Undaunted, the Seahawks D bowed up again, leveraging a couple of big tackles and a holding call against the Rams to give the ball back to the offense with time for one more drive. That’s when Lockett, who had apparently talked his knee out of being injured, made his triumphant return. Smoking his man off the line of scrimmage, Lockett found himself hauling in a beautiful lob from Wilson for 53 yards, bringing the ‘Hawks within scoring distance with about a minute and a half to play. Two snaps later, facing a 3rd & 10, Wilson flipped the ball out to C-Mike, who had the ball jarred loose while fighting for the first down. The Rams smothered the ball and proceeded to kneel out the clock, evening the teams’ records at 1-1.
-Christine Michael, game-ending fumble notwithstanding, looked excellent today. Despite the lack of blocking up front, he managed 86 yards on just 13 touches, running quickly and decisively. I feel fine if he’s the guy going forward, but the team will be in really great position if they can ever get Rawls fully back as well.
-Injuries, man. They should make them illegal.
-Jimmy Graham keeps looking closer to be all the way back. Graham worked his way back onto the field for the majority of the snaps and finished second on the team in catches (3), yards (42), and targets (4).
-The only player to top Graham in all three categories was Lockett, who had four catches for 99 yards despite only being on the field for four drives. Kid is something special.
-The moments where Frank Clark looks like an all-world defensive lineman are becoming more and more frequent. A constant harrasser of the Rams’ backfield, he had a sack where he beat a double team so quickly that they patty-caked each other trying to block him after he zipped between them at the snap. With Bennett and Avril as his mentors, there really is no ceiling for this guy.

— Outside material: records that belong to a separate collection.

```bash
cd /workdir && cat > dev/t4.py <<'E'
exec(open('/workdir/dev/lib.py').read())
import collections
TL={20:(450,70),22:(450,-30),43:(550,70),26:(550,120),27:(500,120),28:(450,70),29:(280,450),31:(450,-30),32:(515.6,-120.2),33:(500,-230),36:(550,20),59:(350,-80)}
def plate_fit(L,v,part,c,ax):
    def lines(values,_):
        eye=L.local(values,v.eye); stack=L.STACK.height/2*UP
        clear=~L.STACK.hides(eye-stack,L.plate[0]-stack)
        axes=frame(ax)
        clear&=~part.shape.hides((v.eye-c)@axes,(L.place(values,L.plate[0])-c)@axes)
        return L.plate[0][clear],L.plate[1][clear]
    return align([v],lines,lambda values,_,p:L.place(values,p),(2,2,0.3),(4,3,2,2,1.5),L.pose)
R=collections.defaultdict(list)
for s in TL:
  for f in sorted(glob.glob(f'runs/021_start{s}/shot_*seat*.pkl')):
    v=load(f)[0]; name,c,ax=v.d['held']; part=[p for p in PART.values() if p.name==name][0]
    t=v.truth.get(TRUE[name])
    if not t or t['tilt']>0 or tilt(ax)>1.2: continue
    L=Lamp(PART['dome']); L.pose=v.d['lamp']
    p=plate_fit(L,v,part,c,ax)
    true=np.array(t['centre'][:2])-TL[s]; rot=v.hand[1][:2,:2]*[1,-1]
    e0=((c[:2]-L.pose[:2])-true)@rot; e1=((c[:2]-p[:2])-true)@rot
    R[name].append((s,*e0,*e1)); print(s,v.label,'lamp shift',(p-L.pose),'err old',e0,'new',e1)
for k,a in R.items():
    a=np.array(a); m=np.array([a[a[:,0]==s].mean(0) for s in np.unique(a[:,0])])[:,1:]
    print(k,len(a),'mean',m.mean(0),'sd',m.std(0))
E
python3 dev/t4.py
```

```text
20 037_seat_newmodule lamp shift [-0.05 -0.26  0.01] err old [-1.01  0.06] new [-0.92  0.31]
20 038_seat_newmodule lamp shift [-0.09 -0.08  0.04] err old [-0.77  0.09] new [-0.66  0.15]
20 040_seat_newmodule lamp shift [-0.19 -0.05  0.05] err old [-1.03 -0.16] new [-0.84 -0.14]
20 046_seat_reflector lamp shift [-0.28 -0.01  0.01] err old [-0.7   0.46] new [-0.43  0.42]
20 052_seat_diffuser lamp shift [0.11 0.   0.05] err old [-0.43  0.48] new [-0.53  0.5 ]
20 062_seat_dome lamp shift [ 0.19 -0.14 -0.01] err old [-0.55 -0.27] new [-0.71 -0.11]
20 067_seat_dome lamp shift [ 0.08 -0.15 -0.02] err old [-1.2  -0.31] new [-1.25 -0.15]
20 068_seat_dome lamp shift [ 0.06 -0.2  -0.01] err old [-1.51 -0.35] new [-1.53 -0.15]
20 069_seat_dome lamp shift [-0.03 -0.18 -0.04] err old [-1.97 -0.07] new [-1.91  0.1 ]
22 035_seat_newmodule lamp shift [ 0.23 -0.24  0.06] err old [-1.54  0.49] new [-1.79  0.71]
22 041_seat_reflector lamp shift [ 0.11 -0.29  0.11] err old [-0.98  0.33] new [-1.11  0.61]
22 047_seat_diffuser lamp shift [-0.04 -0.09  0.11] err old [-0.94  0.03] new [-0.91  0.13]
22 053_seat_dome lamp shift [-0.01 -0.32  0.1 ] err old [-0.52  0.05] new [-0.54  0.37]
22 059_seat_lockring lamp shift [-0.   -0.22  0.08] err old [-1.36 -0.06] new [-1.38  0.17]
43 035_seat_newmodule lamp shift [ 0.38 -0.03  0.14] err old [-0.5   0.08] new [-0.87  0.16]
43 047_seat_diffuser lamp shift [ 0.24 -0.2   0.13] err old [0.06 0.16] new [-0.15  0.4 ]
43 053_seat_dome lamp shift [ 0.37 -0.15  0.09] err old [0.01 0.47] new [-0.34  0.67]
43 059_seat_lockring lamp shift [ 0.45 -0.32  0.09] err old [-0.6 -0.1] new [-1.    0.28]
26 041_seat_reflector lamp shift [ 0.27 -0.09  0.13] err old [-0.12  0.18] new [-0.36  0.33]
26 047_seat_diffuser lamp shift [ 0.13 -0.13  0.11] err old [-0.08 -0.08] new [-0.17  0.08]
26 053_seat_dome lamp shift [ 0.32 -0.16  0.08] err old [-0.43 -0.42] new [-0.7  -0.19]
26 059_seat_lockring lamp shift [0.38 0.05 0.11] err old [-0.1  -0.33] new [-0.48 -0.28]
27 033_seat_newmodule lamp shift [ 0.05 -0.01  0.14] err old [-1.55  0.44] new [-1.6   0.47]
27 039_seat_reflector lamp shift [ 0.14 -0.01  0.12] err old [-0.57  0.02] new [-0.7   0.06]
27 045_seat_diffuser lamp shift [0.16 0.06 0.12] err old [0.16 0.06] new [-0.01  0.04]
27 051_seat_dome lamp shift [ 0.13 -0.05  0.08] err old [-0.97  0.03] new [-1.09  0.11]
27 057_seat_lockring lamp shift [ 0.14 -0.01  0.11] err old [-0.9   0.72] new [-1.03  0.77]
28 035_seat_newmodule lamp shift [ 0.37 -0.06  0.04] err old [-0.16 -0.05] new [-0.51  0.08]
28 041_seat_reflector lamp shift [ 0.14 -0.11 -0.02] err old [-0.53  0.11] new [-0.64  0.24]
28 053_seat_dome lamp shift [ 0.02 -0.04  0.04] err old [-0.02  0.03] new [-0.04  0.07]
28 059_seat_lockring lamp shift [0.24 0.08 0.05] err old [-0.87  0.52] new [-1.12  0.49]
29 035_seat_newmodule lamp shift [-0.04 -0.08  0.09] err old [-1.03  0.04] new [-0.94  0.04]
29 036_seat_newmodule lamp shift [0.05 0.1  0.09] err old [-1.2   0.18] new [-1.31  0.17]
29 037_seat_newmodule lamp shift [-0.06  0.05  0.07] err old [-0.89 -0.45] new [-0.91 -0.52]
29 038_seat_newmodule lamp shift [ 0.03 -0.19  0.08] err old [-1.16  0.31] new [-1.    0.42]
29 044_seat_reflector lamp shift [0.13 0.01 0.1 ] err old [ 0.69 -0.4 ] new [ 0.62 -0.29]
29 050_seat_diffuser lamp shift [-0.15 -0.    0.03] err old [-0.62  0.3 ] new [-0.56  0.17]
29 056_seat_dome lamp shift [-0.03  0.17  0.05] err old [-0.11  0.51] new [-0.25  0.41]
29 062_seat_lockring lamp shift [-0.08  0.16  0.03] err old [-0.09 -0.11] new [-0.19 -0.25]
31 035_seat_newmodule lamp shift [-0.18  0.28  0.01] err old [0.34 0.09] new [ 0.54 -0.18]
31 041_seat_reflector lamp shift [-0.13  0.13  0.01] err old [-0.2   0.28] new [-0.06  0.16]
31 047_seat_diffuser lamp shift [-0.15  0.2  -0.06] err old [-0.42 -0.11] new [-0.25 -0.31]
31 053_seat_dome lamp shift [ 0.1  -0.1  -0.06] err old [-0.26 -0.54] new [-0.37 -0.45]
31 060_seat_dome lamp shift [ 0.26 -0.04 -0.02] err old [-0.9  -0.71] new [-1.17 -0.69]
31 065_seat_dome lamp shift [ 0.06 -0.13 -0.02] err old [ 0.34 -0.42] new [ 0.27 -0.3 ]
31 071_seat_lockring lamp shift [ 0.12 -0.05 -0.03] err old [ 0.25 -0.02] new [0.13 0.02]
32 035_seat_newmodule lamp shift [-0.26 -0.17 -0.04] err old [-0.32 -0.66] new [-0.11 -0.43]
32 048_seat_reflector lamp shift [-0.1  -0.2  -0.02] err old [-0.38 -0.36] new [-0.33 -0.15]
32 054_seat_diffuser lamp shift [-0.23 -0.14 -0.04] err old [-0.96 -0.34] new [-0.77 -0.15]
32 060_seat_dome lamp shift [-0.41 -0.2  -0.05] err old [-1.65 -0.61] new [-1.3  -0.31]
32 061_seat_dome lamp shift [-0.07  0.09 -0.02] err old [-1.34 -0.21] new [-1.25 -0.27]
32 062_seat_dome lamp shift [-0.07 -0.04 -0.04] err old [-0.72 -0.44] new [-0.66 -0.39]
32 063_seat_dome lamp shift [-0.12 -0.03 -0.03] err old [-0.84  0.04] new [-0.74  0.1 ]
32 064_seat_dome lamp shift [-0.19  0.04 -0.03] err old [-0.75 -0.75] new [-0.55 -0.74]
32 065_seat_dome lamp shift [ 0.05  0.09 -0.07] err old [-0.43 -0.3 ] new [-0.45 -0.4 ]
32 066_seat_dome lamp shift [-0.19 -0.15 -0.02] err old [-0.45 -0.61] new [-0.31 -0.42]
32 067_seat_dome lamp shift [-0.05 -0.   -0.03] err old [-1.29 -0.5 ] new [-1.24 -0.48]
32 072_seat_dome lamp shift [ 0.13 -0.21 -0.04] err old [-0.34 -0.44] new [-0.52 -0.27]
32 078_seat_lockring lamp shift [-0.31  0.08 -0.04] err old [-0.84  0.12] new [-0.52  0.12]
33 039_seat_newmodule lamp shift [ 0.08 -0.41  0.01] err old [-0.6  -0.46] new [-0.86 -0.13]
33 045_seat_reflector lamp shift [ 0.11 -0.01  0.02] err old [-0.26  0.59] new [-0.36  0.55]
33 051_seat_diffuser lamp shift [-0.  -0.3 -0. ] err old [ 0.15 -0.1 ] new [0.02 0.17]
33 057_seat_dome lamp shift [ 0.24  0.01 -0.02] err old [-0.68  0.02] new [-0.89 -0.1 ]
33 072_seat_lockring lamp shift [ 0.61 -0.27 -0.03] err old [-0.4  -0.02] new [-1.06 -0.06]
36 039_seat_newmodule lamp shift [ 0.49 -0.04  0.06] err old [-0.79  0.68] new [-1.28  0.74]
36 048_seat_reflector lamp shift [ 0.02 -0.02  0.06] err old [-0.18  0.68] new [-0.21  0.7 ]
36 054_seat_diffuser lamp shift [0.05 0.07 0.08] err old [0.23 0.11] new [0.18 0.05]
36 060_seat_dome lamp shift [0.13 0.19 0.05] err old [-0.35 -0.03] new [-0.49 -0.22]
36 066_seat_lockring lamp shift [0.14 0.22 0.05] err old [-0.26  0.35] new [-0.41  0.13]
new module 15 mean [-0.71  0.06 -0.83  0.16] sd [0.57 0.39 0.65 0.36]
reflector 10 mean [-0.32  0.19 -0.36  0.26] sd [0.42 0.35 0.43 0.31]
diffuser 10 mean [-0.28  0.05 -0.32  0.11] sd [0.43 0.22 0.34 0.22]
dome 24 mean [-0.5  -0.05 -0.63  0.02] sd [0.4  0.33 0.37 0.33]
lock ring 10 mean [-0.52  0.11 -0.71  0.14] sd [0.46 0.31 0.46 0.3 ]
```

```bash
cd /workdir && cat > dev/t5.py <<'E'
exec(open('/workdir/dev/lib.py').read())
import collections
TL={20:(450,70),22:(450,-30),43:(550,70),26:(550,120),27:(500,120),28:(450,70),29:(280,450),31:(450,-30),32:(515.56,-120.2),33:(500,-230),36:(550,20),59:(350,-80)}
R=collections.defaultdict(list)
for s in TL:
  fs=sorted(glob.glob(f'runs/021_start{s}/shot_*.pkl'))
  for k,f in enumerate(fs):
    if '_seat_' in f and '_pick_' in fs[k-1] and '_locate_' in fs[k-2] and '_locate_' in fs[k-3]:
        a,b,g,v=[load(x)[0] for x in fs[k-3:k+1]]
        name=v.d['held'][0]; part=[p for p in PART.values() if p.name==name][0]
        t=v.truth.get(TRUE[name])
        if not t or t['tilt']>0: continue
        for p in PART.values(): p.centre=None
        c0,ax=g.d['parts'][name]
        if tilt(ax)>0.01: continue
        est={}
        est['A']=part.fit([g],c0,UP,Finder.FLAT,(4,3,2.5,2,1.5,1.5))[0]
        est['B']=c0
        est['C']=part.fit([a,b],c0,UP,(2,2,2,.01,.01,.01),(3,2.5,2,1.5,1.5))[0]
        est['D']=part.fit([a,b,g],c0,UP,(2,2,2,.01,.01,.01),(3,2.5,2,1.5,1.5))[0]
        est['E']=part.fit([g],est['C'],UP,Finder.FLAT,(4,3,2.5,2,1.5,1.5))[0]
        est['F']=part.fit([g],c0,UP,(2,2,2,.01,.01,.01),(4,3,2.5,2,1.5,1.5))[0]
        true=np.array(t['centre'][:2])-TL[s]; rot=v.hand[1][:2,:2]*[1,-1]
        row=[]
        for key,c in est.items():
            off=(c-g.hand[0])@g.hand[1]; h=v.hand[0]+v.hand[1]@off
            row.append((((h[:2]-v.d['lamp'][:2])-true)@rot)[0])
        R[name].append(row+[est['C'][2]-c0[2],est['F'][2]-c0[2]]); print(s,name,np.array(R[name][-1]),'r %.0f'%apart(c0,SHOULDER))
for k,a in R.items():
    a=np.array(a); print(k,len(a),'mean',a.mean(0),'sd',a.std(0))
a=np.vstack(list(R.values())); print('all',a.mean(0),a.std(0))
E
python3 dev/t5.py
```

-For the second straight week, the Seahawks turned the ball over twice while recording no tunrovers of their own. Fumbles and interceptions are still fairly random occurrences and are difficult to predict, but this is starting to become worrisome.
Look, I’m not going to sugarcoat that game. That’s as bad as the Seahawks have been since they’ve been good. The offensive line is over-matched, literally all of the team’s best skill players are hobbling, and they’re committing penalties like it’s the Purge and they’ve got one day to get it out of their system. Only problem is they do this seemingly every week. It was ugly and boring and stupid.
That said, this is still a team allowing the fewest points per game and the fewest yards per game of any team in the NFL. They are, believe it or not, tied with everyone else in the division. They’ve gotten two bad offensive performances out of their system and are in no worse position as it relates to their postseason odds than they were before the season started.
We all knew it could look ugly at the beginning of the season. hell, it almost always does. The team’s track record overwhelmingly supports the idea that they will improve mightily as the season goes on and have earned the benefit of my doubt in that regard. Doesn’t mean it’s not annoying as hell. Next on the docket are the 49ers back in Seattle. Chance to get healthy and feeling good. Onward, upward, and cheers!